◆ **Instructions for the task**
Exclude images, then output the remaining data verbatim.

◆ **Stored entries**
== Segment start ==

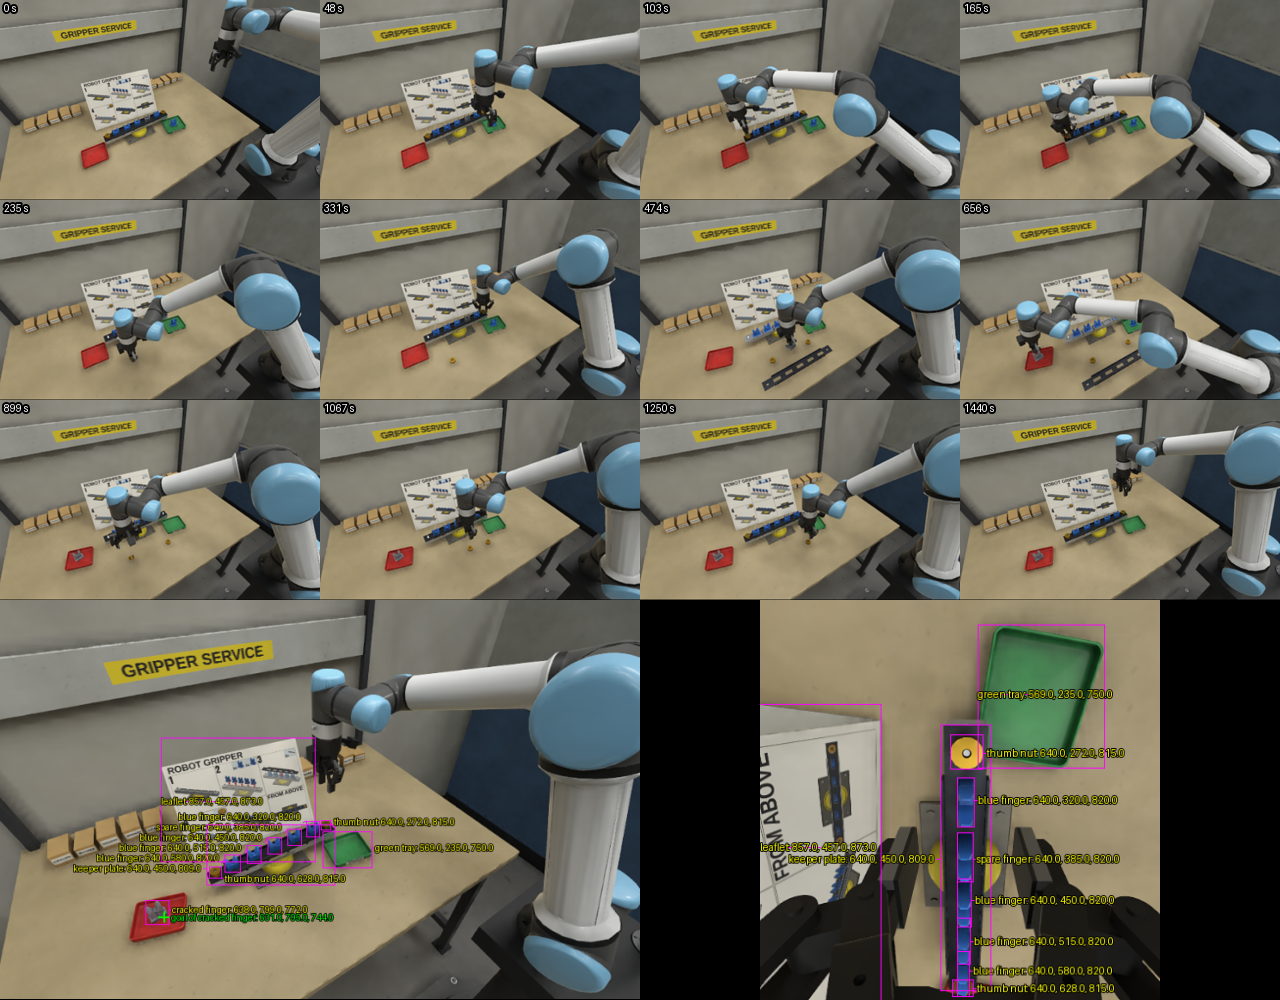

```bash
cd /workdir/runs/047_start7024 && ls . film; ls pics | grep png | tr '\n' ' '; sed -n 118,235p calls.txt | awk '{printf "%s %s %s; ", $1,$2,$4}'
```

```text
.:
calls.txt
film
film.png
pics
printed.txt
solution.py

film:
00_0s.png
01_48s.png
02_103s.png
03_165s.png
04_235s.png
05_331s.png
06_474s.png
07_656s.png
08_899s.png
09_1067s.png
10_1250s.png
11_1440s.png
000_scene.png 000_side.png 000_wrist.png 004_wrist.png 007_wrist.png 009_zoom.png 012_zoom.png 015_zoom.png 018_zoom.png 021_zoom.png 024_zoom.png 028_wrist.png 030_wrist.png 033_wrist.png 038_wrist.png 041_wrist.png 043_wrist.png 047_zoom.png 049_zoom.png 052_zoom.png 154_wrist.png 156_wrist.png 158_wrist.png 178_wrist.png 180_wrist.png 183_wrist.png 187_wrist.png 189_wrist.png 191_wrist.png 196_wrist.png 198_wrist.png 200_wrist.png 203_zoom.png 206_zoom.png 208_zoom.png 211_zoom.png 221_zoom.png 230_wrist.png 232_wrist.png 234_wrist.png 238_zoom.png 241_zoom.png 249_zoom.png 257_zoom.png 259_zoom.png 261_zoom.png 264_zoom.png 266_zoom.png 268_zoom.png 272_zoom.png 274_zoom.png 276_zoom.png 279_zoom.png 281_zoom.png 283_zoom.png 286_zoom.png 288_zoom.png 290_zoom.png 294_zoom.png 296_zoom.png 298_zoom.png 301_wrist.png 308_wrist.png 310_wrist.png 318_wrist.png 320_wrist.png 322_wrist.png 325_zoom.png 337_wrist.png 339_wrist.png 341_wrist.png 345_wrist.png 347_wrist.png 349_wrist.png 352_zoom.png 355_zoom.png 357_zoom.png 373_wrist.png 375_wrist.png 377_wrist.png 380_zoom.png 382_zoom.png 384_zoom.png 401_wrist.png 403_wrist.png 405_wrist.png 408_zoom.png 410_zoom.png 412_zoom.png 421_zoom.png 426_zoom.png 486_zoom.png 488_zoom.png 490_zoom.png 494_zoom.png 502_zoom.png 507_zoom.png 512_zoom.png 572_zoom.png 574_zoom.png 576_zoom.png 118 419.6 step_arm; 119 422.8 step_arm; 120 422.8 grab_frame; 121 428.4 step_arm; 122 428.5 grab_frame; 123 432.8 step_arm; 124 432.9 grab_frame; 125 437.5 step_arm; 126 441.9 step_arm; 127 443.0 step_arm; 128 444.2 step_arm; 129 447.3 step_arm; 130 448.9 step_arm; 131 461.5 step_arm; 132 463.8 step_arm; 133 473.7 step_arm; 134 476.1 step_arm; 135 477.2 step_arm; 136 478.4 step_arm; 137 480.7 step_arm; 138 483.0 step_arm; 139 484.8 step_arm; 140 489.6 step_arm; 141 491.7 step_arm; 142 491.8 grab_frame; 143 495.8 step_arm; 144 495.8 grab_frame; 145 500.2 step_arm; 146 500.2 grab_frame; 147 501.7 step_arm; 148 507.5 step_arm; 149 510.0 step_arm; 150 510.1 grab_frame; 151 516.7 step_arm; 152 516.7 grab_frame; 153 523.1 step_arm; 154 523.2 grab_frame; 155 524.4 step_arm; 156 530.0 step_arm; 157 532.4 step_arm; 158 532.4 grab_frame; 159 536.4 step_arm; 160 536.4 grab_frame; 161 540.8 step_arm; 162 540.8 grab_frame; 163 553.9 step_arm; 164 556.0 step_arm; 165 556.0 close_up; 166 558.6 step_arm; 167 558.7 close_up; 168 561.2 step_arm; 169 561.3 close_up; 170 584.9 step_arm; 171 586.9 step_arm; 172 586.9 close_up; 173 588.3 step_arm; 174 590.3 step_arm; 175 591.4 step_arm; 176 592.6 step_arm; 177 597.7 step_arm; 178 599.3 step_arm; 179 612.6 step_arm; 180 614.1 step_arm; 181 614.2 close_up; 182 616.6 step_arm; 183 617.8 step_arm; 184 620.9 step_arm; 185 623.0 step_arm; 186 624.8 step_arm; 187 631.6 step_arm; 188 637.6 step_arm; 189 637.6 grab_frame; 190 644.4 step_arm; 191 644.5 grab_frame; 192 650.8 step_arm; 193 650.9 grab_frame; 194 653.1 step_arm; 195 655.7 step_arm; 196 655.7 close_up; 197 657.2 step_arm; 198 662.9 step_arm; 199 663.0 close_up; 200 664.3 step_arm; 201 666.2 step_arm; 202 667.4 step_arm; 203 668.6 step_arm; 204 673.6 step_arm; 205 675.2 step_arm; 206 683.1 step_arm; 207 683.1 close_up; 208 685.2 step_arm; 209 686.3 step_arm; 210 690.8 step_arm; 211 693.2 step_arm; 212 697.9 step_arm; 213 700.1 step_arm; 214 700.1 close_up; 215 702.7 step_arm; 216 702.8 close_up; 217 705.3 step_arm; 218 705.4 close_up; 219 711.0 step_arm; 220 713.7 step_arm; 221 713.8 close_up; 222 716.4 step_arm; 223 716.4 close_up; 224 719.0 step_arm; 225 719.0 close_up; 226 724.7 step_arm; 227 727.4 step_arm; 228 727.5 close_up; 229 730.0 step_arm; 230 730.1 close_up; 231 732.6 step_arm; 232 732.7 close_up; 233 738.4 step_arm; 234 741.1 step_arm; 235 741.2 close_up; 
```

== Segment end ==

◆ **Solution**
```bash
cd /workdir/runs/047_start7024 && ls . film; ls pics | grep png | tr '\n' ' '; sed -n 118,235p calls.txt | awk '{printf "%s %s %s; ", $1,$2,$4}'
```

```text
.:
calls.txt
film
film.png
pics
printed.txt
solution.py

film:
00_0s.png
01_48s.png
02_103s.png
03_165s.png
04_235s.png
05_331s.png
06_474s.png
07_656s.png
08_899s.png
09_1067s.png
10_1250s.png
11_1440s.png
000_scene.png 000_side.png 000_wrist.png 004_wrist.png 007_wrist.png 009_zoom.png 012_zoom.png 015_zoom.png 018_zoom.png 021_zoom.png 024_zoom.png 028_wrist.png 030_wrist.png 033_wrist.png 038_wrist.png 041_wrist.png 043_wrist.png 047_zoom.png 049_zoom.png 052_zoom.png 154_wrist.png 156_wrist.png 158_wrist.png 178_wrist.png 180_wrist.png 183_wrist.png 187_wrist.png 189_wrist.png 191_wrist.png 196_wrist.png 198_wrist.png 200_wrist.png 203_zoom.png 206_zoom.png 208_zoom.png 211_zoom.png 221_zoom.png 230_wrist.png 232_wrist.png 234_wrist.png 238_zoom.png 241_zoom.png 249_zoom.png 257_zoom.png 259_zoom.png 261_zoom.png 264_zoom.png 266_zoom.png 268_zoom.png 272_zoom.png 274_zoom.png 276_zoom.png 279_zoom.png 281_zoom.png 283_zoom.png 286_zoom.png 288_zoom.png 290_zoom.png 294_zoom.png 296_zoom.png 298_zoom.png 301_wrist.png 308_wrist.png 310_wrist.png 318_wrist.png 320_wrist.png 322_wrist.png 325_zoom.png 337_wrist.png 339_wrist.png 341_wrist.png 345_wrist.png 347_wrist.png 349_wrist.png 352_zoom.png 355_zoom.png 357_zoom.png 373_wrist.png 375_wrist.png 377_wrist.png 380_zoom.png 382_zoom.png 384_zoom.png 401_wrist.png 403_wrist.png 405_wrist.png 408_zoom.png 410_zoom.png 412_zoom.png 421_zoom.png 426_zoom.png 486_zoom.png 488_zoom.png 490_zoom.png 494_zoom.png 502_zoom.png 507_zoom.png 512_zoom.png 572_zoom.png 574_zoom.png 576_zoom.png 118 419.6 step_arm; 119 422.8 step_arm; 120 422.8 grab_frame; 121 428.4 step_arm; 122 428.5 grab_frame; 123 432.8 step_arm; 124 432.9 grab_frame; 125 437.5 step_arm; 126 441.9 step_arm; 127 443.0 step_arm; 128 444.2 step_arm; 129 447.3 step_arm; 130 448.9 step_arm; 131 461.5 step_arm; 132 463.8 step_arm; 133 473.7 step_arm; 134 476.1 step_arm; 135 477.2 step_arm; 136 478.4 step_arm; 137 480.7 step_arm; 138 483.0 step_arm; 139 484.8 step_arm; 140 489.6 step_arm; 141 491.7 step_arm; 142 491.8 grab_frame; 143 495.8 step_arm; 144 495.8 grab_frame; 145 500.2 step_arm; 146 500.2 grab_frame; 147 501.7 step_arm; 148 507.5 step_arm; 149 510.0 step_arm; 150 510.1 grab_frame; 151 516.7 step_arm; 152 516.7 grab_frame; 153 523.1 step_arm; 154 523.2 grab_frame; 155 524.4 step_arm; 156 530.0 step_arm; 157 532.4 step_arm; 158 532.4 grab_frame; 159 536.4 step_arm; 160 536.4 grab_frame; 161 540.8 step_arm; 162 540.8 grab_frame; 163 553.9 step_arm; 164 556.0 step_arm; 165 556.0 close_up; 166 558.6 step_arm; 167 558.7 close_up; 168 561.2 step_arm; 169 561.3 close_up; 170 584.9 step_arm; 171 586.9 step_arm; 172 586.9 close_up; 173 588.3 step_arm; 174 590.3 step_arm; 175 591.4 step_arm; 176 592.6 step_arm; 177 597.7 step_arm; 178 599.3 step_arm; 179 612.6 step_arm; 180 614.1 step_arm; 181 614.2 close_up; 182 616.6 step_arm; 183 617.8 step_arm; 184 620.9 step_arm; 185 623.0 step_arm; 186 624.8 step_arm; 187 631.6 step_arm; 188 637.6 step_arm; 189 637.6 grab_frame; 190 644.4 step_arm; 191 644.5 grab_frame; 192 650.8 step_arm; 193 650.9 grab_frame; 194 653.1 step_arm; 195 655.7 step_arm; 196 655.7 close_up; 197 657.2 step_arm; 198 662.9 step_arm; 199 663.0 close_up; 200 664.3 step_arm; 201 666.2 step_arm; 202 667.4 step_arm; 203 668.6 step_arm; 204 673.6 step_arm; 205 675.2 step_arm; 206 683.1 step_arm; 207 683.1 close_up; 208 685.2 step_arm; 209 686.3 step_arm; 210 690.8 step_arm; 211 693.2 step_arm; 212 697.9 step_arm; 213 700.1 step_arm; 214 700.1 close_up; 215 702.7 step_arm; 216 702.8 close_up; 217 705.3 step_arm; 218 705.4 close_up; 219 711.0 step_arm; 220 713.7 step_arm; 221 713.8 close_up; 222 716.4 step_arm; 223 716.4 close_up; 224 719.0 step_arm; 225 719.0 close_up; 226 724.7 step_arm; 227 727.4 step_arm; 228 727.5 close_up; 229 730.0 step_arm; 230 730.1 close_up; 231 732.6 step_arm; 232 732.7 close_up; 233 738.4 step_arm; 234 741.1 step_arm; 235 741.2 close_up; 
```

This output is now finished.